- Born: 11 February 1974 (age 52) Tirana, Albania
- Occupations: Journalist; television presenter; voice actor;
- Years active: 2000s–present
- Spouse: Ada Kasneci ​(m. 2014)​
- Children: 1

= Saimir Kodra =

Albanian journalist and television presenter (born 1974)

Saimir Kodra (born 11 February 1974) is an Albanian journalist, television presenter and former voice actor. He has hosted the investigative television program Fiks Fare on Top Channel and later Stop on TV Klan.

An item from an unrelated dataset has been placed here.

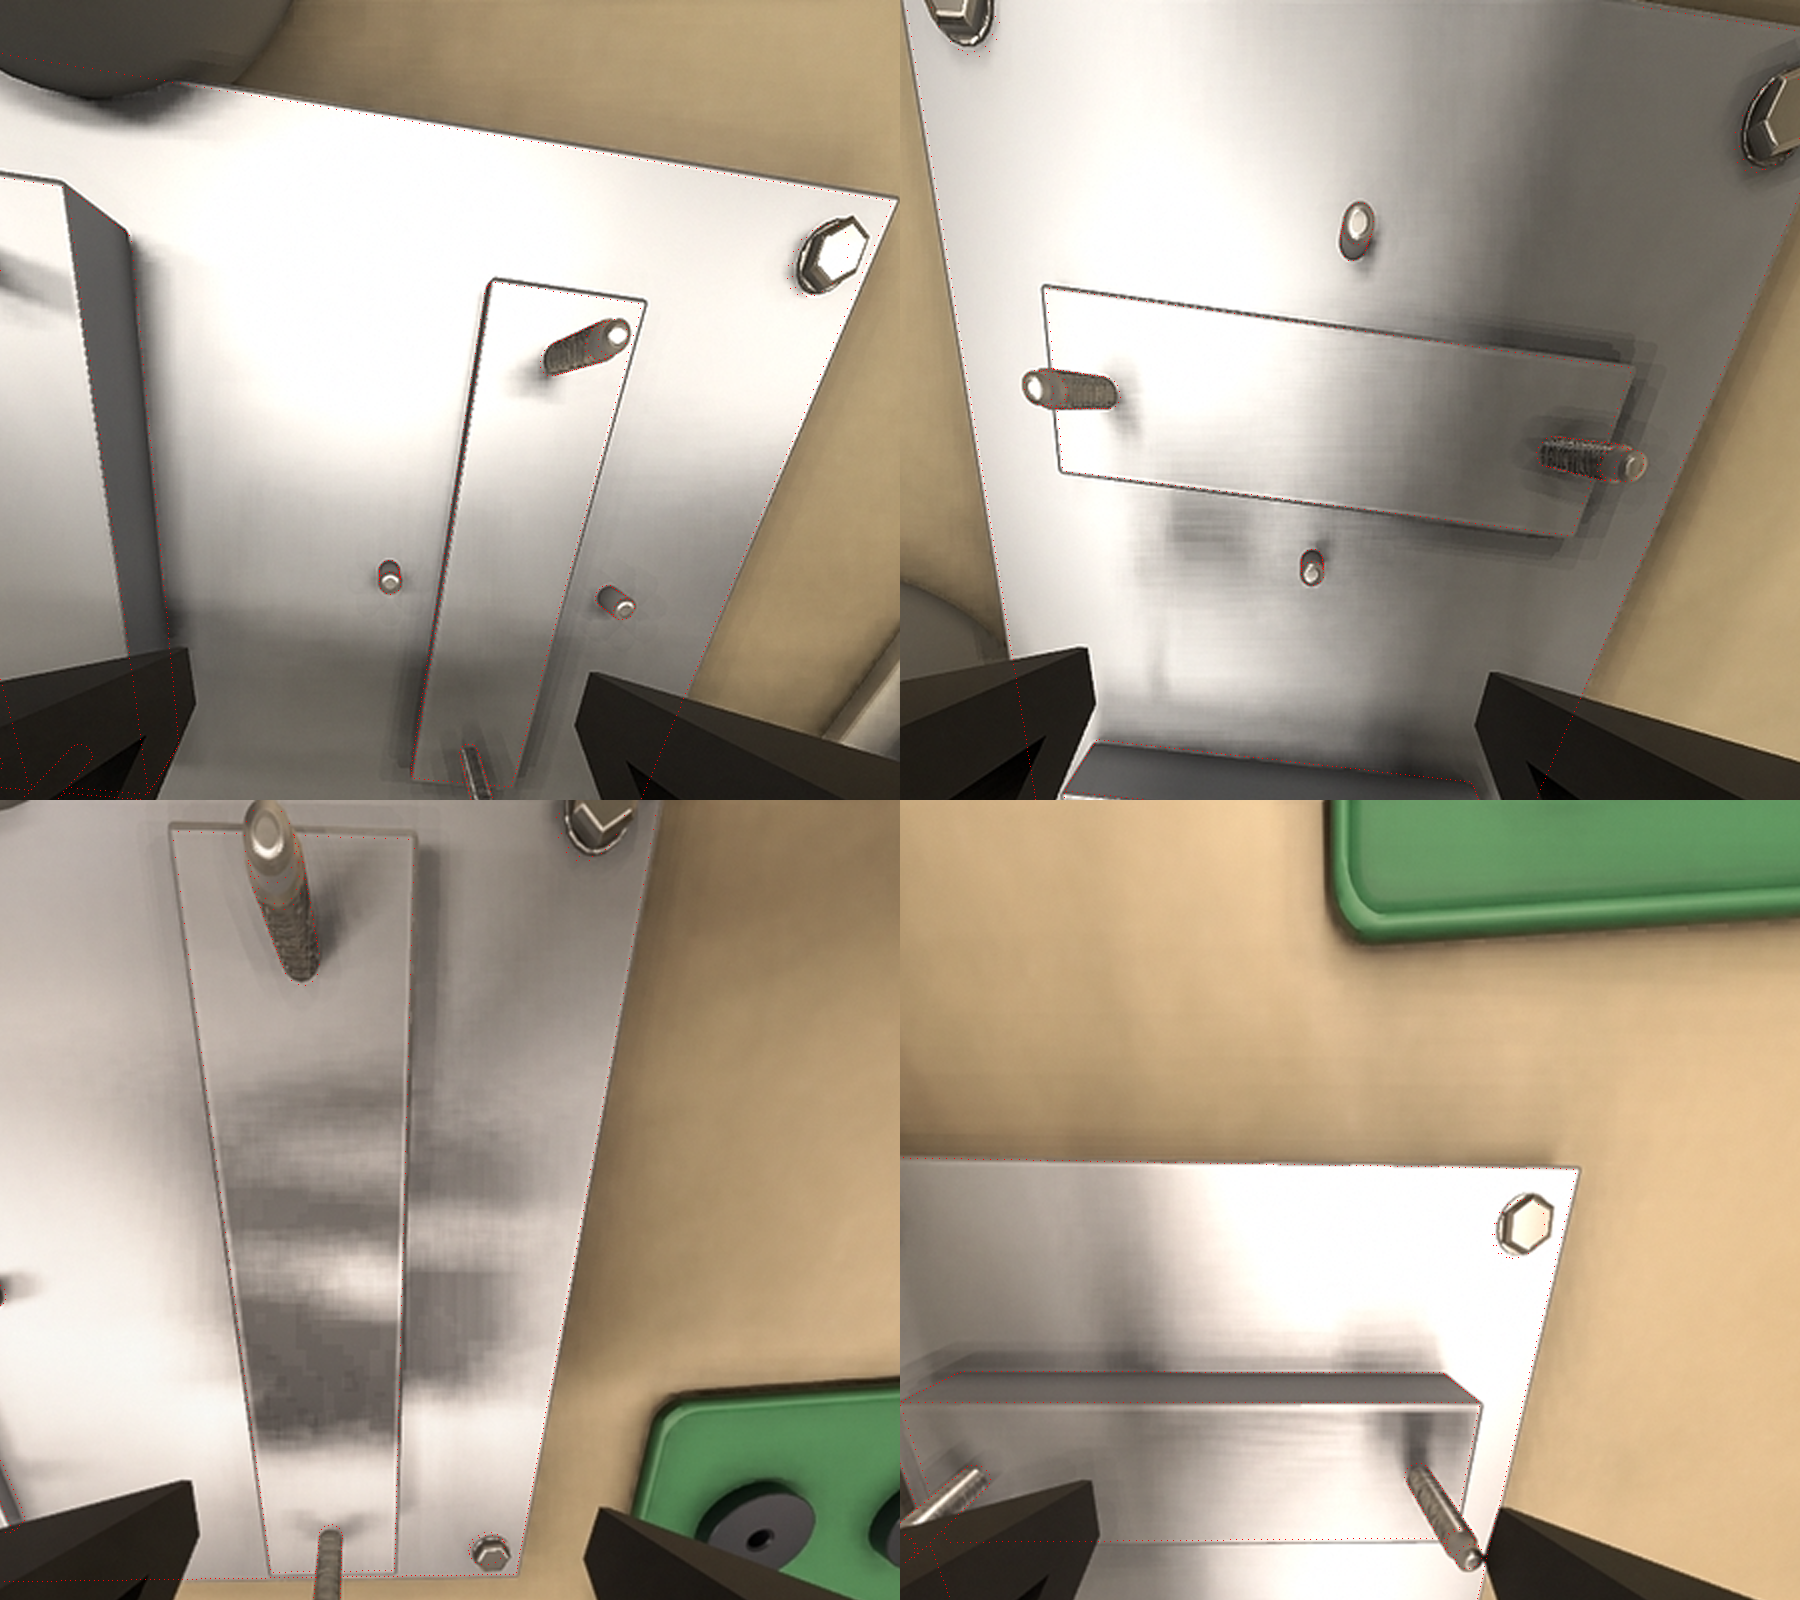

== Early life and voice acting ==
Kodra was born in Tirana, Albania. His voice has been used for the Albanian dubbing of several animated characters, including Lumière in Beauty and the Beast, Mushu in Mulan, Jiminy Cricket and the Lamp in Pinocchio, Governor Ratcliffe in Pocahontas, Donkey in Shrek, the Monkey in Shrek Forever After, the Huntsman in Snow White and the Seven Dwarfs, and Timon in The Lion King.

== Television career ==
Kodra worked as a host on the satirical and investigative program Fiks Fare on Top Channel with Gent Pjetri until 2013.
After leaving, he joined Agon Channel, hosting an investigative format titled Ça thu? with Gentian Zenelaj until the channel closed.
He later moved to TV Klan, where he co-hosted the investigative program Stop.

== Political activity ==
In 2007 Kodra ran as a civil society candidate supported by the opposition in partial elections in Pogradec but lost to the candidate Eris Hoxha.

== Personal life ==
He is married to journalist Ada Kasneci, and they have one son, Aleksandër.